To explore a breakdown of average approval ranges and personal loans rates, Bankrate offers a helpful overview.

How Credit Score Affects Personal Loans Rates

Your credit score is one of the most important factors influencing the interest rate on your personal loan. The better your score, the lower your rate, which means you’ll pay less in interest over the life of the loan.

Improving your credit score by even 30 to 50 points could help you qualify for significantly lower rates, which means lower monthly payments and less money spent overall.

Building Credit Before Applying for a Personal Loan

Before applying, it may be worthwhile to work on improving your credit score. Here are a few steps that could make a big difference:

  • Pay bills on time: Your payment history accounts for 35 percent of your credit score.
  • Reduce credit utilization: Aim to use less than 30 percent of your available credit.
  • Avoid new credit inquiries: Hard inquiries can temporarily reduce your score.
  • Keep old accounts open: A longer credit history often results in higher scores.

Apps like Credit Sesame or Credit Karma can help monitor your credit and provide tips tailored to your profile. Learn more at Credit Karma.

Why Choose Navy Federal Credit Union for a Personal Loan?

Personal loans Navy Federal Credit Union offers are often more accessible for military families and their dependents. Because they are a not-for-profit financial institution, Navy Federal can offer competitive personal loans rates and flexible terms.

Key benefits include:

  • Loan amounts from $250 to $50,000
  • Fixed interest rates and no prepayment penalties
  • Optional joint applications to boost approval chances
  • Same-day funding available for eligible borrowers

You can explore current loan terms and eligibility criteria at the Navy Federal homepage.

When a Personal Loan Makes Sense

A personal loan can help cover large expenses, consolidate high-interest debt, or fund major life events. However, it's important to match your financial goals with the right type of loan and lender.

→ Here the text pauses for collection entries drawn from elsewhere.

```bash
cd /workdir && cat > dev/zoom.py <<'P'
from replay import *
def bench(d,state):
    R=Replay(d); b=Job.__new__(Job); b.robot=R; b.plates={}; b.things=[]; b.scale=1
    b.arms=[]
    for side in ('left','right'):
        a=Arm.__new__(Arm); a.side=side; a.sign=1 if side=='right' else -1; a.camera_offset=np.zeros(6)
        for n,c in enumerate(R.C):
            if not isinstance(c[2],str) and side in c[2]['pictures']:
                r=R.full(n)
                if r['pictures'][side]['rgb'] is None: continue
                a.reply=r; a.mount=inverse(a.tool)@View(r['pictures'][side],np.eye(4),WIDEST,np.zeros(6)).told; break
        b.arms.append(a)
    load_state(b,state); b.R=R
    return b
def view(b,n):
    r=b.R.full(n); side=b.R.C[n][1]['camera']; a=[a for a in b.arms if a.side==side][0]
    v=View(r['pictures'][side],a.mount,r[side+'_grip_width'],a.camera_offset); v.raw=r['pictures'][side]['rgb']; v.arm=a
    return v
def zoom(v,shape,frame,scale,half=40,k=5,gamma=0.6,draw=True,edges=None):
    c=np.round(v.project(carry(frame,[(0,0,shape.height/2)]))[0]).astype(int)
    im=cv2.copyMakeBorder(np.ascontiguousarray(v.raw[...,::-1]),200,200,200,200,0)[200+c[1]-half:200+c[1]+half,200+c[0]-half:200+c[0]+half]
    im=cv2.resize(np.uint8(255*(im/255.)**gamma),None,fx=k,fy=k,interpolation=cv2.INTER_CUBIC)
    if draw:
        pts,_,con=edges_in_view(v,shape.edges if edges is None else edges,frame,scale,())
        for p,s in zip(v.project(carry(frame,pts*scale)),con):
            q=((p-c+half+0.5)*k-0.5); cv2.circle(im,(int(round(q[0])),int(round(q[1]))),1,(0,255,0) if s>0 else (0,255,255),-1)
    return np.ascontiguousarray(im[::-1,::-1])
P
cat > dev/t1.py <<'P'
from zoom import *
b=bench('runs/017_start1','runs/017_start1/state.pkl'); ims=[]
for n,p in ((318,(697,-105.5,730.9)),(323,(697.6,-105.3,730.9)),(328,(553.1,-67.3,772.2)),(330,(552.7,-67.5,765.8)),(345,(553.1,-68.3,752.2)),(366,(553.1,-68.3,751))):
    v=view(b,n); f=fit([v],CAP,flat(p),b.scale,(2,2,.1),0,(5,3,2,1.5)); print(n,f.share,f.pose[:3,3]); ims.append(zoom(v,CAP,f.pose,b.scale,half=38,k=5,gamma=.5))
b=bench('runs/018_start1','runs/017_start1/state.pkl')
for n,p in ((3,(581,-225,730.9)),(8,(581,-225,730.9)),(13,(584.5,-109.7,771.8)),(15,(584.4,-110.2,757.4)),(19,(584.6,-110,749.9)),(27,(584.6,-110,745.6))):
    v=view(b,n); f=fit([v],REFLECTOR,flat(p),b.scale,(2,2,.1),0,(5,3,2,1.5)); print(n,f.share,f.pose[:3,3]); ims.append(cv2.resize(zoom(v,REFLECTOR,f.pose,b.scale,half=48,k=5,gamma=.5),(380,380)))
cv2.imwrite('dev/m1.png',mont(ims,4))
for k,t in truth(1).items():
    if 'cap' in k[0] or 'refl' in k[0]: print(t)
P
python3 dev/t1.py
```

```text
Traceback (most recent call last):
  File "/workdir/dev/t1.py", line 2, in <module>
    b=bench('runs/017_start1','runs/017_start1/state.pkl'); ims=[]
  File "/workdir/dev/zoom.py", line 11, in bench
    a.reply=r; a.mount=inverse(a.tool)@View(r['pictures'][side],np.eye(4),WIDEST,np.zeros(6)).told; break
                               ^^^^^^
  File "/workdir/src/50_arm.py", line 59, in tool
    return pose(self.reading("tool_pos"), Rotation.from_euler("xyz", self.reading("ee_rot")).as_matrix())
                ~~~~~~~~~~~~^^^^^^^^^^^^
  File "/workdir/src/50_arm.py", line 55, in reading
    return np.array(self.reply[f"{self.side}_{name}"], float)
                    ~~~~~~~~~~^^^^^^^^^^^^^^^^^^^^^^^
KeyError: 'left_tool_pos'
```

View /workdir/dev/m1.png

Situations where a personal loan may be helpful:

  • Consolidating credit card debt
  • Financing a home repair
  • Covering emergency expenses
  • Paying medical bills
  • Funding a wedding or family event

Before you apply, calculate how much you need and whether your monthly budget can comfortably handle the repayments. Tools on Money Under 30 can help you estimate your loan affordability.

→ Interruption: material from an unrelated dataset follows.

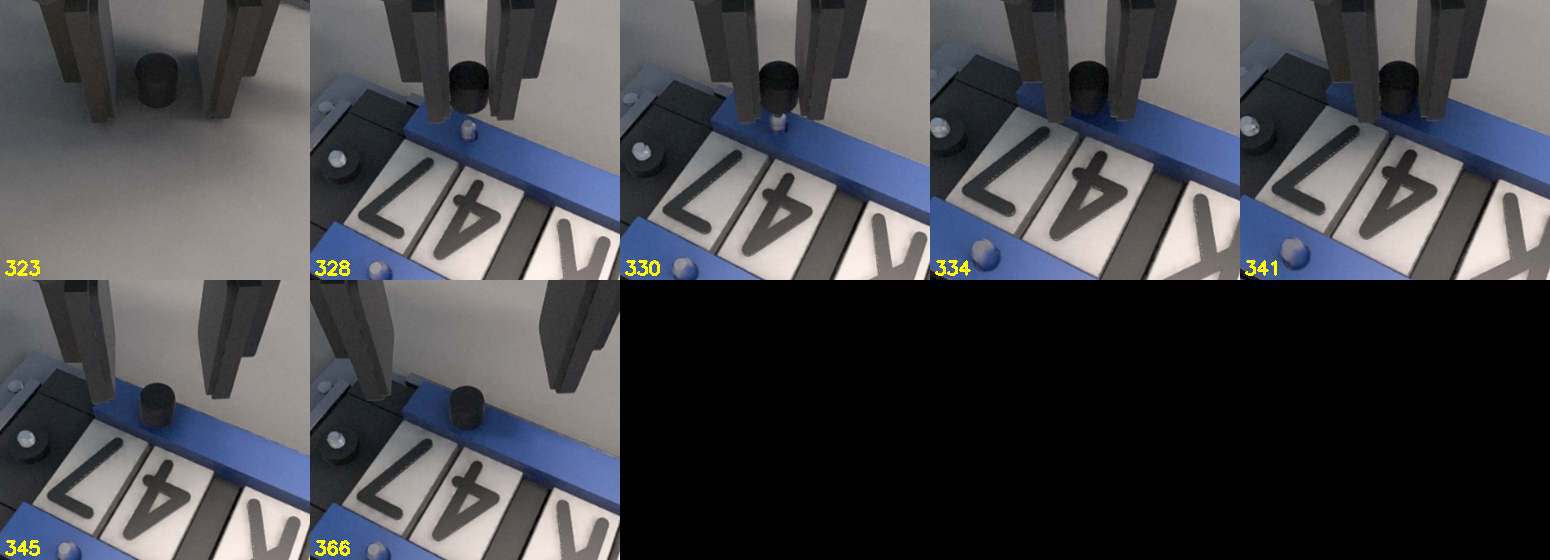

What Lenders Look For Beyond Credit Score

While your credit score plays a central role in personal loan approval, it isn’t the only factor lenders consider. They may also review:

  • Income and employment status
  • Debt-to-income (DTI) ratio
  • Loan purpose
  • Current credit accounts and inquiries

Some online lenders and credit unions use soft credit checks for pre-qualification, allowing you to see estimated rates without affecting your score. Others may allow co-signers or secured loans for applicants with weaker profiles.

For more on how underwriting decisions are made, visit LendingTree.

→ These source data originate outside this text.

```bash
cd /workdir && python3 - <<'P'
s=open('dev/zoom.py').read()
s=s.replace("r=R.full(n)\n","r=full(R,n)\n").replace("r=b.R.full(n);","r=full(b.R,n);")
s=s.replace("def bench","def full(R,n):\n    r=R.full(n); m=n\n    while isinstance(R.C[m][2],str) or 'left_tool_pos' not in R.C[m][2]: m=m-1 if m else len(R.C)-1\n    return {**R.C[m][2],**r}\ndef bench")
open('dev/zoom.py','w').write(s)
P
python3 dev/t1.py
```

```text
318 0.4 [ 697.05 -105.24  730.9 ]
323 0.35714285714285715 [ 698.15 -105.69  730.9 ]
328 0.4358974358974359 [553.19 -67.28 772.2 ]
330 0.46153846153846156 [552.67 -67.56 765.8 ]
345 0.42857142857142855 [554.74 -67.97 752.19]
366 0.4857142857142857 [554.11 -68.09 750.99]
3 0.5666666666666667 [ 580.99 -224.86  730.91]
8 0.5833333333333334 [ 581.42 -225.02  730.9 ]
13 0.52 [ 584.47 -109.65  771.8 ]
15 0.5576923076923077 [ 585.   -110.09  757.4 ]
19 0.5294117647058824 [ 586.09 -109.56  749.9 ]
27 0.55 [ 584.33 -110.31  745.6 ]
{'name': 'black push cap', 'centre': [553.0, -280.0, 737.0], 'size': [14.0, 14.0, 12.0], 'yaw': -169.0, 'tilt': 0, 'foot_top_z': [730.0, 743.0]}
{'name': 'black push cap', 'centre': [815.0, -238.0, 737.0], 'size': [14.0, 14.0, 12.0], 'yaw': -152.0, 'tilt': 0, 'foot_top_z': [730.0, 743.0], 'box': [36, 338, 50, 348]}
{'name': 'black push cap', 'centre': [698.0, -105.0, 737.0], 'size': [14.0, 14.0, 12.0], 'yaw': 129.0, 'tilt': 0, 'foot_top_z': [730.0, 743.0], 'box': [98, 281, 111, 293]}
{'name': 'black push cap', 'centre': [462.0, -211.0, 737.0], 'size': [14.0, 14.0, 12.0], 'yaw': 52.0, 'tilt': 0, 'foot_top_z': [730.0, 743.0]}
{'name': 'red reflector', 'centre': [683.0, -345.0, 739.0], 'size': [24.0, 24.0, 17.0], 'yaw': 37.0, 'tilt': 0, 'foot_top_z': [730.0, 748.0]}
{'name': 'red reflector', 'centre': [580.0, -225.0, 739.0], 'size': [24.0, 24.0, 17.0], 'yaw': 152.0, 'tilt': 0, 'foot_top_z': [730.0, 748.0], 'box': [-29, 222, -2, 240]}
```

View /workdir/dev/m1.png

Common Mistakes to Avoid When Applying

To maximize your chances of approval and avoid setbacks:

  • Don’t apply with multiple lenders in a short period
  • Avoid overstating your income
  • Do not close old credit cards right before applying
  • Check for errors on your credit report
  • Shop around before accepting a loan offer

Fixing these small errors ahead of time can make the loan process smoother and reduce your interest rate. For step-by-step tips, The College Investor has an easy-to-follow checklist.

Final Thoughts

Understanding the relationship between your credit score and personal loan options is essential for making smart financial decisions. Your score not only affects whether you're approved but also impacts the loan amount and interest rate.

If your score isn’t ideal, don’t panic. Taking steps to improve your credit before applying, or choosing a lender like Navy Federal Credit Union, can increase your chances of securing a loan on favorable terms.

Compare personal loans rates, use tools to estimate your monthly payments, and shop around before making a final decision. With the right preparation, your personal loan can be a powerful tool to improve your financial well-being.